Gerade als die Mädchen wieder in den Speisesaal gehen wollten, kam Schwester Lätitia auf sie zu und sagte: „Antonia, ich suche dich schon die ganze Zeit. Komm, du hast Besuch bekommen.“
„Besuch? Für mich?“
„Ja, komm schnell.“
Antonia lief so schnell sie konnte in den Speisesaal und sah dort einen verlegenen jungen Mann stehen. Auf dem Tisch vor ihm stand ein liebes, kleines Christbäumchen. Ratlos schaute sie auf das Christbäumchen und dann wieder zu dem jungen Mann. Wer war das? Das sollte Besuch für sie sein? Sie kannte den Mann doch gar nicht.
Doch der kam langsam auf sie zu und gab ihr die Hand. „Antonia, kennst du mich wirklich nicht mehr? Ich bin es doch, Hans, dein Bruder.“
Ihr Bruder? Sie hatte einen Bruder?

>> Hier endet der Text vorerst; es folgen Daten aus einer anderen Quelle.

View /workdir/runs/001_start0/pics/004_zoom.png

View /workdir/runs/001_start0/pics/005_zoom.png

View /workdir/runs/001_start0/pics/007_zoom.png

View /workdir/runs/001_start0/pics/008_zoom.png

Plötzlich
fiel es ihr wieder ein. Ihre letzte Pflegemutter hatte öfter von einem Bruder in einer fernen, großen Stadt erzählt, doch wirklich daran geglaubt hatte sie nie. Jetzt stand er tatsächlich vor ihr. Sie hatte einen großen Bruder!

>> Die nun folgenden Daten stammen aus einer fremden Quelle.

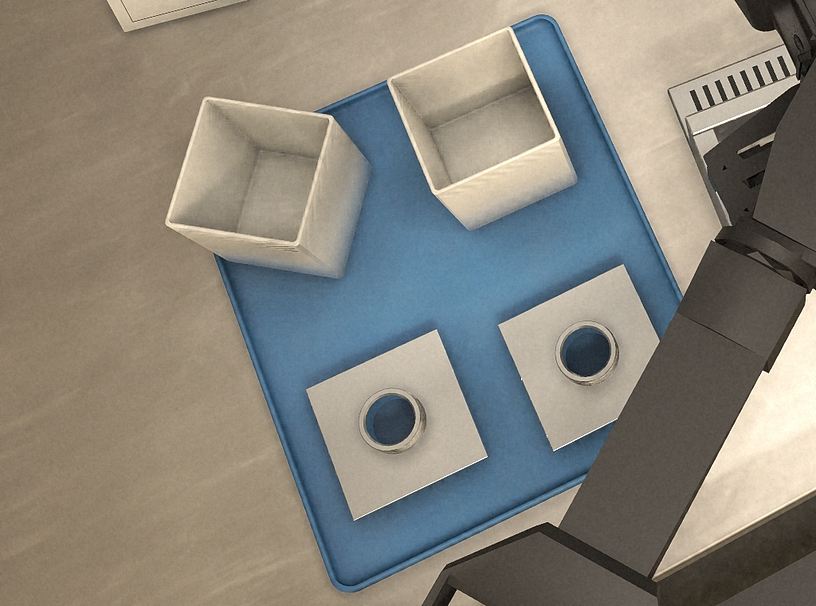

Nach einigen Minuten des Schweigens und gegenseitigen Betrachtens fielen sich die Geschwister überglücklich um den Hals und nicht nur Antonia hatte Tränen in den Augen – diesmal allerdings Freudentränen. Die Geschwister hatten sich viel zu erzählen. Hans erzählte von den Eltern und dem kleinen Häuschen, in dem sie zusammen die ersten Jahre ihrer Kindheit verbracht hatten. Antonia erzählte vom Leben im Waisenhaus
und von ihrer Freundin Anna. Hans hatte lange Zeit vergeblich versucht, Antonia zu finden. Nach dem Tod ihrer letzten Pflegemutter konnte ihm niemand etwas über den Verbleib seiner kleinen Schwester sagen. Er gab aber seine Suche nicht auf und zusammen mit seinem Meister gelang es ihm eines Tages doch, über den Pfarrer seiner Gemeinde die Adresse des Waisenhauses zu bekommen. Sein Meister war es auch, der ihn mit dem Pferdefuhrwerk hergebracht hatte. Ihn und das kleine, liebevoll geschmückte Weihnachtsbäumchen.
„Das Bäumchen ist wirklich für mich? Für mich ganz allein?“ Antonia konnte es noch immer nicht fassen.
„Ja, das ist für dich, Jetzt, wo ich weiß, wo du bist, komme ich dich öfter besuchen, wenn ich darf“, versprach Hans, bevor er sich wieder verabschieden musste.
Antonia holte sofort ihre Freundin Anna. Gemeinsam stellten sie das kleine, über und über mit Kugeln, Naschereien und Ketten geschmückte Bäumchen auf Antonias Nachtkästchen. Jetzt hatte sie ein eigenes Christbäumchen und Anna durfte sich das schönste Stück, das sie darauf entdecken konnte, aussuchen.
„Ja, das Christkind vergisst wirklich auf kein Kind. Zu manchen kommt es sogar zweimal und wenn man Glück hat, bringt es auch noch
einen großen Bruder mit“, sagte Schwester Lätitia, diesmal ausnahmsweise einmal lächelnd.